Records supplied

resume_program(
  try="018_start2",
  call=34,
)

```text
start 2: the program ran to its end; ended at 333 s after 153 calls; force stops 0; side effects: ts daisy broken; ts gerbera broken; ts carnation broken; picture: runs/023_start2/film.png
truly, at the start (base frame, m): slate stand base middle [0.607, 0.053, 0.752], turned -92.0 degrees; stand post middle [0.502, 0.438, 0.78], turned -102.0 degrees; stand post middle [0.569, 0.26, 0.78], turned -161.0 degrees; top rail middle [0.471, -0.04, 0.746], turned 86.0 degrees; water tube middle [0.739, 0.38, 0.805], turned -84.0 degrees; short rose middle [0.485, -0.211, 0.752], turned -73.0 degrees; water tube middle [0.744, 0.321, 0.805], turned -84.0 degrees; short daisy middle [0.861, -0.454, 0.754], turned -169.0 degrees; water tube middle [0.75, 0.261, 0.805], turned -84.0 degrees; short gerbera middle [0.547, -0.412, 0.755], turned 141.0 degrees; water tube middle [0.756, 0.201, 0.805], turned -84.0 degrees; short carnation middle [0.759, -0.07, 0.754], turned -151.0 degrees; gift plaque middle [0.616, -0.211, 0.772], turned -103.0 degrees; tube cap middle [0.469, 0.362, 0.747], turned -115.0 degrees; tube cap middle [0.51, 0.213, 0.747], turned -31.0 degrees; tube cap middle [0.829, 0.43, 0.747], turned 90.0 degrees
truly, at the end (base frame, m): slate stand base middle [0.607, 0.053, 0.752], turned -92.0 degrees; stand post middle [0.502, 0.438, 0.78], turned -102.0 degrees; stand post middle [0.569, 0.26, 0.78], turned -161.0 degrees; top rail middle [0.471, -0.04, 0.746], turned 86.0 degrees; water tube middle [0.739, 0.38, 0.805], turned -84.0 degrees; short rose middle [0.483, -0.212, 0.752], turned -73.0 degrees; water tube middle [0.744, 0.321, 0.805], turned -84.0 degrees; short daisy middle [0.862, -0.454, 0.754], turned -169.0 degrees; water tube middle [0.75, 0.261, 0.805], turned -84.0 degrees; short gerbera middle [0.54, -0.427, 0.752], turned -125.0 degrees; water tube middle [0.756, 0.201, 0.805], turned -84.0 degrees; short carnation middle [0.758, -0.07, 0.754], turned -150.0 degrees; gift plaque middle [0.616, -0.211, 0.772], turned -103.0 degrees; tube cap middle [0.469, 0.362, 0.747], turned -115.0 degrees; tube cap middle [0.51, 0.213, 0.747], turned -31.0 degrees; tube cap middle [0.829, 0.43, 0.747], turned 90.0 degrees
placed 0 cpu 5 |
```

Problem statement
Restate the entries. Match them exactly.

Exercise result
resume_program(
  try="018_start2",
  call=34,
)

```text
start 2: the program ran to its end; ended at 333 s after 153 calls; force stops 0; side effects: ts daisy broken; ts gerbera broken; ts carnation broken; picture: runs/023_start2/film.png
truly, at the start (base frame, m): slate stand base middle [0.607, 0.053, 0.752], turned -92.0 degrees; stand post middle [0.502, 0.438, 0.78], turned -102.0 degrees; stand post middle [0.569, 0.26, 0.78], turned -161.0 degrees; top rail middle [0.471, -0.04, 0.746], turned 86.0 degrees; water tube middle [0.739, 0.38, 0.805], turned -84.0 degrees; short rose middle [0.485, -0.211, 0.752], turned -73.0 degrees; water tube middle [0.744, 0.321, 0.805], turned -84.0 degrees; short daisy middle [0.861, -0.454, 0.754], turned -169.0 degrees; water tube middle [0.75, 0.261, 0.805], turned -84.0 degrees; short gerbera middle [0.547, -0.412, 0.755], turned 141.0 degrees; water tube middle [0.756, 0.201, 0.805], turned -84.0 degrees; short carnation middle [0.759, -0.07, 0.754], turned -151.0 degrees; gift plaque middle [0.616, -0.211, 0.772], turned -103.0 degrees; tube cap middle [0.469, 0.362, 0.747], turned -115.0 degrees; tube cap middle [0.51, 0.213, 0.747], turned -31.0 degrees; tube cap middle [0.829, 0.43, 0.747], turned 90.0 degrees
truly, at the end (base frame, m): slate stand base middle [0.607, 0.053, 0.752], turned -92.0 degrees; stand post middle [0.502, 0.438, 0.78], turned -102.0 degrees; stand post middle [0.569, 0.26, 0.78], turned -161.0 degrees; top rail middle [0.471, -0.04, 0.746], turned 86.0 degrees; water tube middle [0.739, 0.38, 0.805], turned -84.0 degrees; short rose middle [0.483, -0.212, 0.752], turned -73.0 degrees; water tube middle [0.744, 0.321, 0.805], turned -84.0 degrees; short daisy middle [0.862, -0.454, 0.754], turned -169.0 degrees; water tube middle [0.75, 0.261, 0.805], turned -84.0 degrees; short gerbera middle [0.54, -0.427, 0.752], turned -125.0 degrees; water tube middle [0.756, 0.201, 0.805], turned -84.0 degrees; short carnation middle [0.758, -0.07, 0.754], turned -150.0 degrees; gift plaque middle [0.616, -0.211, 0.772], turned -103.0 degrees; tube cap middle [0.469, 0.362, 0.747], turned -115.0 degrees; tube cap middle [0.51, 0.213, 0.747], turned -31.0 degrees; tube cap middle [0.829, 0.43, 0.747], turned 90.0 degrees
placed 0 cpu 5 |
```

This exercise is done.